Inspired by art, punk, feminism and Vladimir Putin’s endless regime, the punk-rock art collective Pussy Riot was founded in 2011. The preceding years its members had explored the genre of activism, training themselves not only to install their music equipment rapidly, but also to continue playing while cops are trying to interfere. A vital step since challenging your government with your own truth, is risky in Russia. That’s why Pussy Riot prefers to wear bright coloured balaclava’s: it offers anonymity which enables you to express yourself freely. Apart from not wanting to be seen as terrorists, their choice for bright colours is also based on the idea that humour and and irreverence are ways to find the truth. And art is, as Nadya Tolokonnikova describes it ‘a miracle-making machine.’ It’s a wake-up call for those who are sleepwalking through life. It rolls out alternative realities for those who seek meaning.

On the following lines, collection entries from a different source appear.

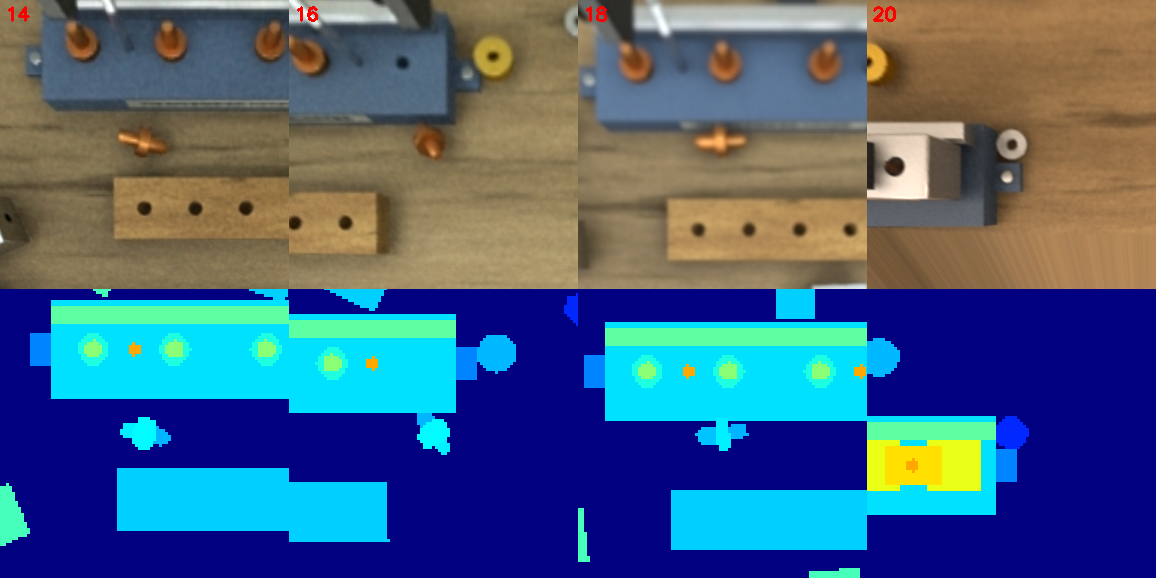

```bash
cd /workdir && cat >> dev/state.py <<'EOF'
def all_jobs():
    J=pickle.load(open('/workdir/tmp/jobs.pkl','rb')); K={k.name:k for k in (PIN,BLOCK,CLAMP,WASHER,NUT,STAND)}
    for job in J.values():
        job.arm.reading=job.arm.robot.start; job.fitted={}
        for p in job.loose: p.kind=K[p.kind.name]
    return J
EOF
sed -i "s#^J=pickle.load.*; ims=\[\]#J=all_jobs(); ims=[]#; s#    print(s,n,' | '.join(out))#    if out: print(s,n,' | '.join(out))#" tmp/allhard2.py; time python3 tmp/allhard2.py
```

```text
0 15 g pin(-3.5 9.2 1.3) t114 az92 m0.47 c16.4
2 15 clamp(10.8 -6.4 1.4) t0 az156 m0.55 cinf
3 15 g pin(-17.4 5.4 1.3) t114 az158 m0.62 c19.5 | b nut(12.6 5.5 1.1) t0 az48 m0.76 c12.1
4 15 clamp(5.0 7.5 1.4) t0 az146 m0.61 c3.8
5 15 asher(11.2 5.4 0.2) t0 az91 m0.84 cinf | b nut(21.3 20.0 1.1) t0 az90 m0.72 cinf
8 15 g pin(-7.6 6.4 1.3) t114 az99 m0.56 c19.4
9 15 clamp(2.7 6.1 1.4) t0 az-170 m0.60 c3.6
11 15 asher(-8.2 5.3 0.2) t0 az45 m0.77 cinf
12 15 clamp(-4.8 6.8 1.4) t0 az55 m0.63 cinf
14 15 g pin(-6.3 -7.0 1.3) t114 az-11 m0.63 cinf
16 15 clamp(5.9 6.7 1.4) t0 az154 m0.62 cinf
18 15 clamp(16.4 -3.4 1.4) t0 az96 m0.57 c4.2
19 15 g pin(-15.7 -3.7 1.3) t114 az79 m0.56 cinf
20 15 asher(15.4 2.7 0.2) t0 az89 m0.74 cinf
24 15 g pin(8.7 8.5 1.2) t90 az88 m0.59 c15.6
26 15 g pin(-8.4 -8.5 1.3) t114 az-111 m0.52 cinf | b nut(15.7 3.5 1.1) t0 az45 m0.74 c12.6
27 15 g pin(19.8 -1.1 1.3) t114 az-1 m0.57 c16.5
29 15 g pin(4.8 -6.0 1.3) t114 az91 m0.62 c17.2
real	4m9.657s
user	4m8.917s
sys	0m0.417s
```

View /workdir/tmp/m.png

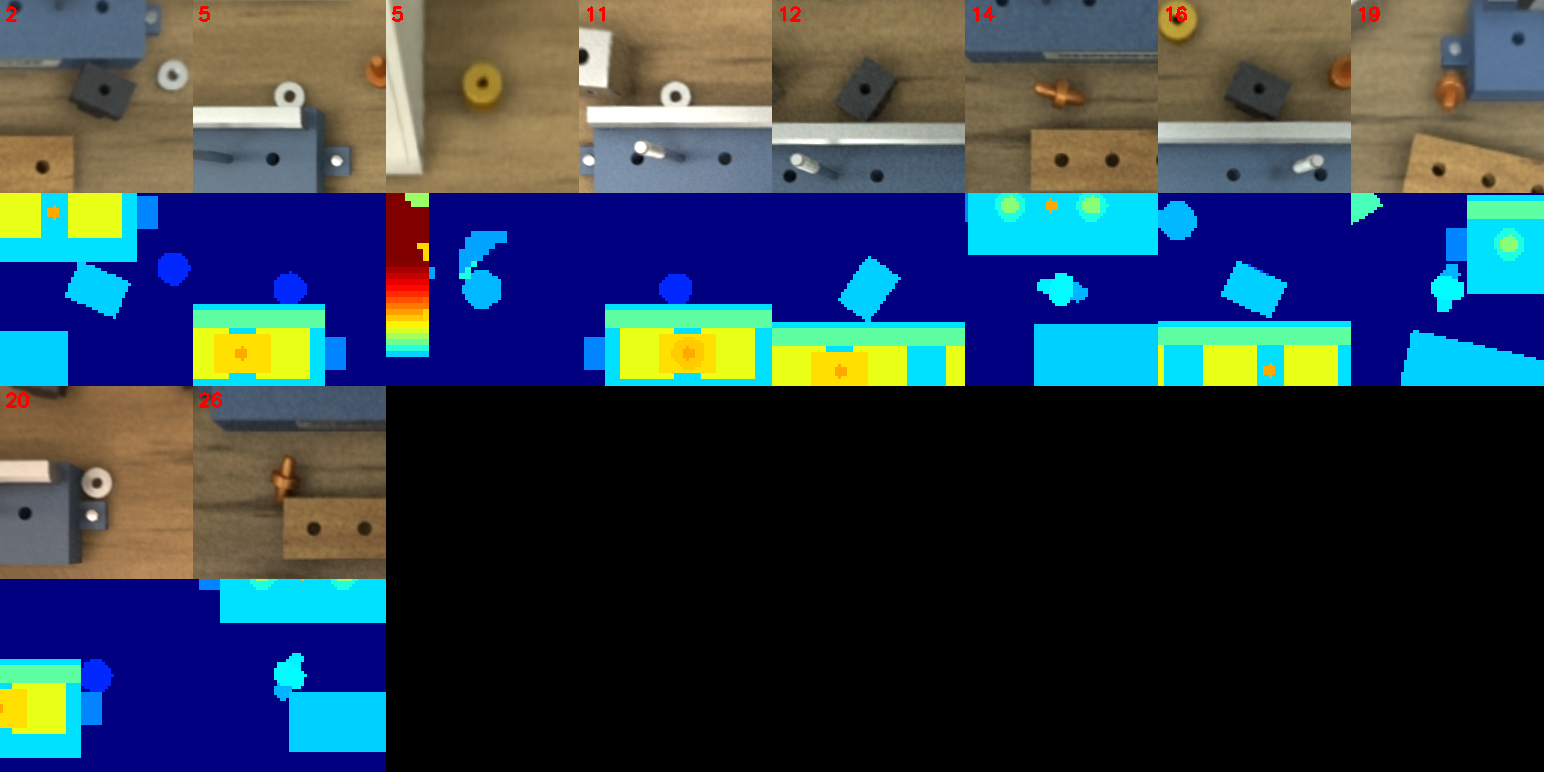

What I find most refreshing about PUSSY RIOT is that they don’t see themselves as real but as a fake punk band: it’s the concept of their art that counts, not the perfection of their craft. What has to be good is their action. Oddly enough, their performance on the 21st of February 2012 in the Moscow Cathedral of Christ the Saviour, was, as Nadya puts it ‘the worst Pussy Riot action we’d done.’ They had only been performing their punk prayer Mother of God, drive Putin away for 40 seconds. Before even getting to the refrain, they were stopped by security guards. Soon after, Nadya, Masha (Alekhina) and Yekaterina (Samutsevich) were arrested.

 

With dismay the world witnessed their trial. I couldn’t help seeing it as dramatic potential for a play, knowing right away that it could never exceed the insanity of its realm. Fortunately the three women received much support from the west. One of the few artists who did speak out against them was Mireille Mathieu, who had performed for Gadaffi and Putin on a festival of military music in Moscow. Like many Russians, Mireille called their action sacrilege. It was a political, not an anti-religious statement, Nadya later declared. Even so, Nadya and Masha were sent for two years to prison, being convicted of hooliganism and religious hatred. ‘Who could have supposed that history,’ Nadya said in her final statement at the end of their trial, ‘in particular the still recent history of Stalin’s terror, would not be taught at all? It makes you want to weep, looking at how methods of the medieval inquisition reign over security and judicial systems in the Russian Federation, which is our country.’

 

If I ask Russian women about Pussy Riot, they all feel offended by their action, saying that their two- year sentence in a prison camp was justified. Knowing that Russian women lives are regulated by men and feminism in Russia is not as barefaced as it is in the west, their reaction is not a surprise.

I do believe, though, that Pussy Riot has contributed to the willingness of many Russian citizens to resist. Nowadays it is slowly becoming normal that thousands of Russians go to the streets. Not only to plead for the release of  Aleksej Navalny, but also for their freedom of speech.